Since first reading John Kania, Mark Kramer, and Patty Russell’s article, I’ve been trying unsuccessfully to imagine how to use their recommendations about the tools philanthropies need to solve complex social problems. Two of the authors’ key assumptions are making it hard for me to figure this out. First, their assumption that the existing tools of strategic philanthropy have failed to be effective; and second, that we need new tools especially to address complex problems.

Have We Really Failed?

Kania, Kramer, and Russell lament that “funders and their grantees struggle and often fail to reach their ambitious goals” and that “the more foundations embrace strategic philanthropy, the clearer its limitations become.” This view of failure strikes me as simplistic and premature.

I say simplistic because it misses an important point. The heuristics used for any strategic or program-planning exercise are just that—tools to simplify, not represent complexity. The authors’ argument reminds me of the history of the logical framework in international development—a program design tool adopted by western donor organizations in the 1990s when they realized how hard it was to measure results that weren’t clearly or logically defined. Anyone who has filled out the counter intuitive boxes of a “log frame” knows how frustrating it can be. Critics of this program design tool have long shared the rationale that Kania, Kramer, and Russell use to judge strategic philanthropy: that the linear, predictive framing of a logic model does not represent the more complex and non-predictable dynamics of real-world problems and change. What is perhaps most relevant here is that the log frame remains the standard tool across organizations and sectors despite these critiques; the multifaceted visuals and overly detailed schematics of alternative models were even more difficult to translate to the realities of program planning, implementation, and measurement.
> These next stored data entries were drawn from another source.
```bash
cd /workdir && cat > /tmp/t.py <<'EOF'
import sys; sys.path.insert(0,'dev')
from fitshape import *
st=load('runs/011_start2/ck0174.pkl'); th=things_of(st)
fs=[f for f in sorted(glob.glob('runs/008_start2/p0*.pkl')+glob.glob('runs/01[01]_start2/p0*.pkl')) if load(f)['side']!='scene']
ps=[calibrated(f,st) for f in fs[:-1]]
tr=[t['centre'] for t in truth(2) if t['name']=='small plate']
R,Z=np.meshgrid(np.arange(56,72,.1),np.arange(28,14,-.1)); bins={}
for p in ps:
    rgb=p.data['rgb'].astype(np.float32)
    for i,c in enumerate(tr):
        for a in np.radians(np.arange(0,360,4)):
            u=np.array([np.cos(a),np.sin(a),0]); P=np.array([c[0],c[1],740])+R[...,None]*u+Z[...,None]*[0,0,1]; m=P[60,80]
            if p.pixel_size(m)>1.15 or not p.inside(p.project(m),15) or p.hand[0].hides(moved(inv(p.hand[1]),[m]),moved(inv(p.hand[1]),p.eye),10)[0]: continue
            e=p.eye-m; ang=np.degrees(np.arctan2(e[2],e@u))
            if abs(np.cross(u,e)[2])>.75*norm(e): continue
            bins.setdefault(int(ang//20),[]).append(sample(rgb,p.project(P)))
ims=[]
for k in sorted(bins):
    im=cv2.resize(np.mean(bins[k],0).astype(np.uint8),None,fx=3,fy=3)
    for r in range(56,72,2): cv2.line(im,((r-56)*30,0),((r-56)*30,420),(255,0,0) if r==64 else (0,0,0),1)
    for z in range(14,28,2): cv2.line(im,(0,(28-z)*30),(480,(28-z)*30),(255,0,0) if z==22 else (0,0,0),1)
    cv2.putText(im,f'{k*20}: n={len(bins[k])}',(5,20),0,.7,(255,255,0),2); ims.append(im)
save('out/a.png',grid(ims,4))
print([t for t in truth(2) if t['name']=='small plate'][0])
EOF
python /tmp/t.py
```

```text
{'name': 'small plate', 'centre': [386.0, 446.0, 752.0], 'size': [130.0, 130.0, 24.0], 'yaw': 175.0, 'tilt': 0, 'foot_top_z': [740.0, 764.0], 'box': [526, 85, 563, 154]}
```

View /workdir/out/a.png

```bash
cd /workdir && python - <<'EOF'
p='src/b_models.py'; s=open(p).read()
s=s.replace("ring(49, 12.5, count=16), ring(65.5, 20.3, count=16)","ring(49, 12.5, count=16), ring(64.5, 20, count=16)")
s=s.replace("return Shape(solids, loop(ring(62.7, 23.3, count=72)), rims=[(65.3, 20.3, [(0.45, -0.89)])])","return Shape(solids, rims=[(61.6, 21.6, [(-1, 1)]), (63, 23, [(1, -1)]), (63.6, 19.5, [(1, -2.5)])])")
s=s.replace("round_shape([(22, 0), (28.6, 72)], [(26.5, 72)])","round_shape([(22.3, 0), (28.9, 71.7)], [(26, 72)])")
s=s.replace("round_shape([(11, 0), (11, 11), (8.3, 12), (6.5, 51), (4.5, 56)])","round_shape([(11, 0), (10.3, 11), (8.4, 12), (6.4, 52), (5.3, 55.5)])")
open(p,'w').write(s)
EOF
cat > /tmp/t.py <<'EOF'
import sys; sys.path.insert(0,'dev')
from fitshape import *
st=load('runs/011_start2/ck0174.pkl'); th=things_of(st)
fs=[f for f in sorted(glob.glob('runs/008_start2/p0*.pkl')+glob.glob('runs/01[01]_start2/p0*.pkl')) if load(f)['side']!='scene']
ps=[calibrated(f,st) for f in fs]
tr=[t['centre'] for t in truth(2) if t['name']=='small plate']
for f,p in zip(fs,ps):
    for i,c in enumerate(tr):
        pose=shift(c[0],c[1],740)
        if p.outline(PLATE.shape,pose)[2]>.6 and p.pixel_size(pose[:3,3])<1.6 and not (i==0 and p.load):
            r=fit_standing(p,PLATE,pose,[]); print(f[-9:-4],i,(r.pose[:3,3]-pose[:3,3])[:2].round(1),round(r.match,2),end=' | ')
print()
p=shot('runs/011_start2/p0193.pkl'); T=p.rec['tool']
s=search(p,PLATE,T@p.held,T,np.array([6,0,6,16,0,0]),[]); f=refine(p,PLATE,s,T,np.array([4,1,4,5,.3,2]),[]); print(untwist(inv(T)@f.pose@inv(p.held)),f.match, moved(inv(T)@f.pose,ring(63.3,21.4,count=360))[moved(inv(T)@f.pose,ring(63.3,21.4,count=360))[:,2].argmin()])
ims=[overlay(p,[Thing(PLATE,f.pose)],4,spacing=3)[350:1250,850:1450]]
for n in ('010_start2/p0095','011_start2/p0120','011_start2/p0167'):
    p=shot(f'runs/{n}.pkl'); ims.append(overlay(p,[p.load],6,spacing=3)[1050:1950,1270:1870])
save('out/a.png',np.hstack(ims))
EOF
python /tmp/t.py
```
Most, if not all organizations grapple with how best to analyze a problem, define meaningful goals, and chart a path to achieve their goals given their resources and core competencies. While it may seem easy to an outsider, it is hard to do well. I have worked with professionals and organizations in different sectors and have always come back to how relevant and important this first, basic principle is as a starting point for strategy, program, or evaluation planning. The real issue I see is not that this approach has failed, but that there are not yet enough organizations defining and measuring clear goals to produce evidence that their efforts are failing.

The authors’ judgment of “rigorous evaluation” as a failed tool in philanthropy is also premature. Many organizations are just starting to understand the distinctions among, and value of, different evaluation designs and how best to use them to inform both program implementation and funding decisions. The dialogue about how to do this well is still too young for us to judge whether or not it works. The seemingly endless debate about the pros and cons of experimental design, for example, stymied our joint efforts to improve understanding about the more important questions that organizations of all types need to ask themselves to decide what type of evaluation to use under which circumstances: What evidence do we need to make decisions? What evaluation design can produce that evidence? What would we do differently if and when we have it?

Where’s the Real Complexity?

The second major assumption the authors make that I’m grappling with is that philanthropists need new tools, especially when addressing complex problems. This contradicts my experience in international development—where foundations can indeed be key players, but where the more pressing complexity that shapes strategy comes from the collaboration, coordination and funding imperatives that face organizations working to solve tough problems. This complexity increases rather than decreases the value of planning and measurement tools around which different actors can align.

I’ll use the example that the authors provide in their argument: the very complex enterprise of seeking to improve the health outcomes of a particular population. If I take a hypothetical perspective of a large international NGO working in a particular country, here’s what I see:

  • With limited unrestricted resources, our operation in country x and the relevant technical support we receive from headquarters are funded primarily by restricted monies provided by US and European bilateral donors with a shared commitment to global health priorities relating to the Millennium Development Goals and post-2015 development agendas. Foundations contribute to these resources, but the lion’s share of our funding comes from these traditional donors.
  • With years of experience collaborating with government and other agencies on the ground, we are excited by the global health community’s efforts to agree on a core list of indicators to monitor results, reduce reporting requirements, and leverage current investments in country data and monitoring and evaluation systems. This will help us to prioritize the work we do to support national governments while also adhering to the preferences of our donors so we can continue to secure funding.

Working in the global health community in a country where bilateral, multilateral, and non-governmental organizations collaborate with one another and with government is very different from a public-private western effort to spur impact investing without any particular outcome for people in mind (the example the authors provide of a complex problem). In this former setting, it’s a huge accomplishment when donors, governments, and implementers collaborate to define and monitor results. It’s notable that these results are derived from an overarching theory of change and exactly the type of logic model that the authors characterize as obsolete.

In other words, the complexity on the ground—and most relevant to a philanthropist seeking the best ways to leverage its resources to support outcomes that matter for people—is not the complexity of the problem itself, but the reality of the situation. Truth be told, I can’t imagine what it would look like to come to this table advocating for the use of emergent strategy and a systems map.